Cost-Saving Tips to Minimize Parcel Shipping Surcharges |
By Ivan Brewington |
|
Due to the increasing complexity of ground parcel shipping rates, it’s quite possible that many shippers may not be aware of the potential surcharges to which their packages are being subjected. According to the Reveel Group, a shipping logistics consultancy, approximately 35% of a company’s shipping expenses are surcharges. As a result, the impact to your bottom line can be significant. You may also be damaging the relationship with your customer, who may choose to look elsewhere to minimize shipping costs. Understanding what these surcharges are — and how they are applied — can be a powerful tool to help you potentially minimize costs and retain the business necessary to grow. We’ve identified three main areas of cost impact to support your planning: additional delivery expenses, package characteristics, and value-added surcharges. Here are some scenarios of how those attributes drive the surcharges and cost-saving alternatives for each situation. 1. Additional Delivery Expenses First, it is crucial we understand the incremental cost surcharges to deliver the package. Residential delivery and delivery area surcharges impact any delivery to a location that is a home, including a business operating out of a home. Delivery area surcharges also apply to rural deliveries outside metro areas.

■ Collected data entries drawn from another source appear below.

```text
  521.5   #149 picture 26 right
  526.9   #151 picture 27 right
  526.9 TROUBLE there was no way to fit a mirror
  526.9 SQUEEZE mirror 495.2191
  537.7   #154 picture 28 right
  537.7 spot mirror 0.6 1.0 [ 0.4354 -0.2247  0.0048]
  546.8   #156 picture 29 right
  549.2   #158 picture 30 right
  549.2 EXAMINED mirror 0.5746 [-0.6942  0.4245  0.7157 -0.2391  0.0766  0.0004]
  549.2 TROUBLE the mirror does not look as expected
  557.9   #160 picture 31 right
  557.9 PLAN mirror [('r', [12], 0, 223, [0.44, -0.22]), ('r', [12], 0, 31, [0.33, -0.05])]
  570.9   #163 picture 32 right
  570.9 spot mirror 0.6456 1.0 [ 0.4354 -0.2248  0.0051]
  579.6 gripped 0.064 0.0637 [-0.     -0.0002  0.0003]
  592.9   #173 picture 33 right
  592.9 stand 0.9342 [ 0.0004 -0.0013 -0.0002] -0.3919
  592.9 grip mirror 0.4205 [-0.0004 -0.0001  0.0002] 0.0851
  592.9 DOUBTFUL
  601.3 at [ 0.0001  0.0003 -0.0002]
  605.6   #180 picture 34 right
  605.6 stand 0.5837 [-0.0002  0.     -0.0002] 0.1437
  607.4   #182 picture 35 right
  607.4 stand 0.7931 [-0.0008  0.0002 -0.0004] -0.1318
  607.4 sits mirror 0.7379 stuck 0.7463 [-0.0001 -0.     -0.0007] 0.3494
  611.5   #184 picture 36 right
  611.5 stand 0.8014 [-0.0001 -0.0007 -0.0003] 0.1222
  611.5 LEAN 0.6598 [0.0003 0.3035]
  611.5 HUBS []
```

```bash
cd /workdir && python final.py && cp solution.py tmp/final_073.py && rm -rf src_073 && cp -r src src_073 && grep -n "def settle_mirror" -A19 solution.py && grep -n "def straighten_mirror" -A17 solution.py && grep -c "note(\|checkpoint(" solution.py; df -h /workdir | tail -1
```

The index-based fuel surcharge is tied to the average price of diesel fuel as listed by the U.S. Energy Administration.
2. Package Characteristics Several surcharges are related to the physical attributes of a package, such as: The dimensional weight surcharge is calculated in inches, as follows: length x width x height/139 (the standard divisor used by parcel carriers, rounded up). The dimensional weight is used as the billable weight when it is greater than the actual weight impact.
The additional handling surcharge comes into play when the parcel weight is more than 70 pounds, the length is greater than 48 inches, or the package width exceeds 30 inches. This also impacts odd-shaped packages, such as those that are cylindrical, or products that are not fully encased in the outer carton, as well as soft-sided packs with dimensions greater than 18x13x5 inches.
Oversize/large surcharges come into play when the length is greater than 96 inches or the length + girth is more than 130 inches (Girth = (2x width) + (2 x height)).
The unauthorized/over max surcharge applies when the weight is greater than 150 pounds, the length exceeds 108 inches, or the length + girth is more than 165 inches.
3. Value-Added Surcharges There are several surcharges related to the non-transportation services provided by carriers. The address correction surcharge is incurred when the shipper provides an inaccurate or incomplete address.
The third-party billing surcharge occurs when any shipment is charged to a third-party account unrelated to the shipper.
The declared value surcharge translates into the maximum carrier liability for lost or damaged products.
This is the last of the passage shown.